Different from prior art in this field, usually implemented in Java, Rust was the language of choice to implement all the typical SMR sub-protocols present in bafomet. Many people are (rightfully so!) excited about the use of Rust in new (and even older) software, because of its safety properties associated with the many compile time checks present in the compiler, that are able to hunt down common use-after-free as well as concurrency related bugs.

There are infinitely many use cases for BFT systems, which will undoubtedly improve the availability of a digital service. However, a less robust class of systems, called CFT systems, are often utilized in place of BFT systems, based on their greater performance. Despite this, with the evolution of hardware, and especially the growing popularity of blockchain technology, BFT systems are becoming more attractive to distributed system developers.

People who are interested in the inner workings of these protocols can consult the following papers:

• Castro, Miguel, and Barbara Liskov. "Practical Byzantine fault tolerance and proactive recovery." ACM Transactions on Computer Systems (TOCS) 20.4 (2002): 398-461.
• Bessani, Alysson, Joao Sousa, and Eduardo EP Alchieri. "State machine replication for the masses with BFT-SMART." 2014 44th Annual IEEE/IFIP International Conference on Dependable Systems and Networks. IEEE, 2014.

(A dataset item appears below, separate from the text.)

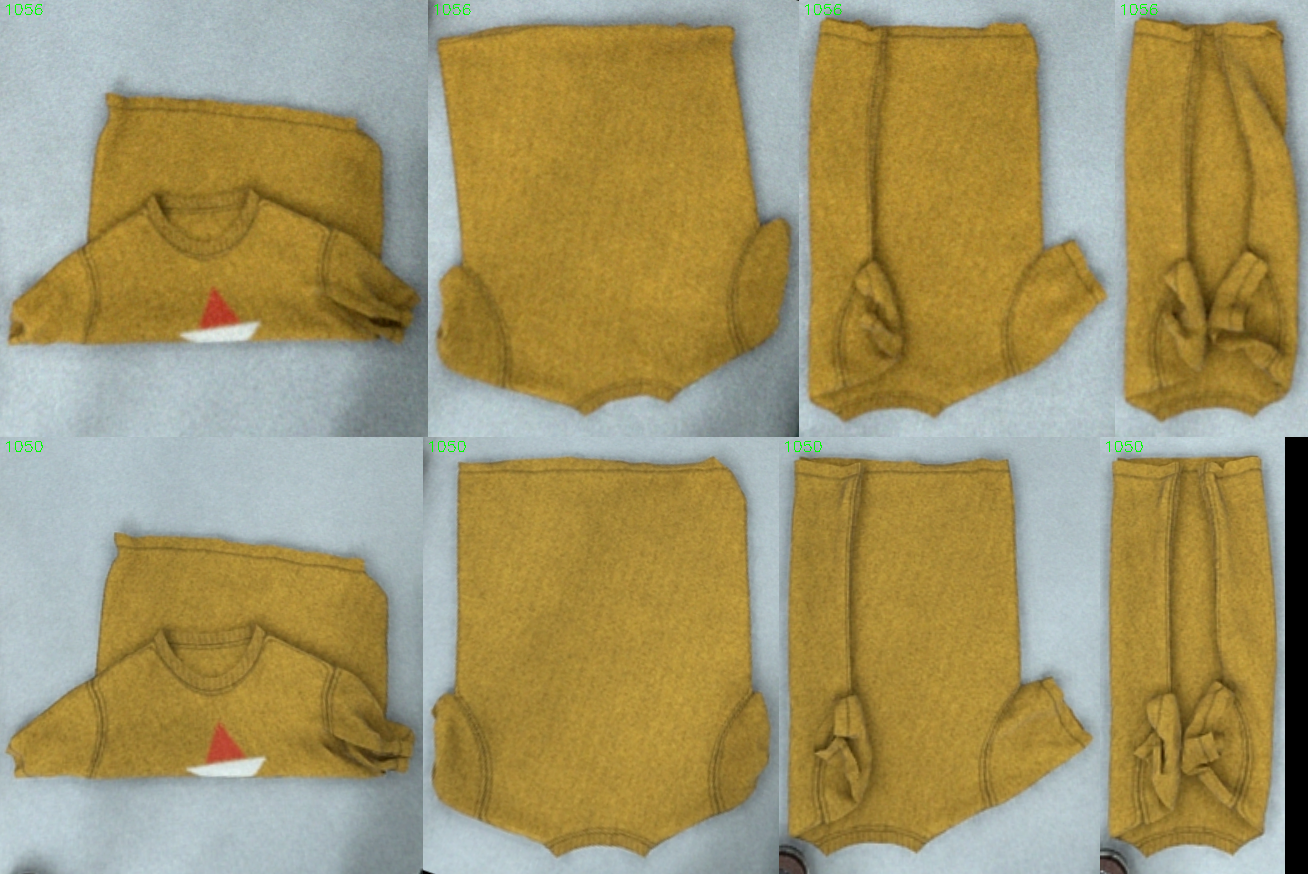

To read more about the architecture of bafomet, a MsC thesis describing it in detail is available upon request. Please contact t1ag0_ at outlook.com if you want a copy.

How to use this library?

Generally, to use this library, you will need to implement the following trait:

pub trait Service {
    /// The data types used by the application and the SMR protocol.
    ///
    /// This includes their respective serialization routines.
    type Data: SharedData;

    /// Returns the initial state of the application.
    fn initial_state(&mut self) -> Result<State<Self>>;

    /// Process a user request, producing a matching reply,
    /// meanwhile updating the application state.
    fn update(
        &mut self,
        state: &mut State<Self>,
        request: Request<Self>,
    ) -> Reply<Self>;
}

You may want to check out client-local.rs and replica-local.rs for examples of how to write services utilizing bafomet. Run them with:

# Start the service replicas in a terminal window
$ cargo run --release --example replica-local

# In another terminal window, start the client(s)
$ cargo run --release --example client-local

For contributors

The code is organized as follows:

• src/bft/core/client is the main entry point for a client.
• src/bft/core/server is the main entry point for a replica.
• src/bft/consensus implements the normal phase consensus code.
• src/bft/consensus/log implements the message log.
• src/bft/sync implements the view change code.
• src/bft/cst implements the state transfer code.
• src/bft/communication and its sub-modules implement the network code.
• src/bft/executable implements the thread responsible for running the user's application code.
• src/bft/ordering defines code for sequence numbers resistant to overflows.

Other modules should be somewhat self explanatory, especially if you read the documentation generated with cargo doc --features expose_impl for bafomet.

Licensing

Choose the MIT or Apache license at your option!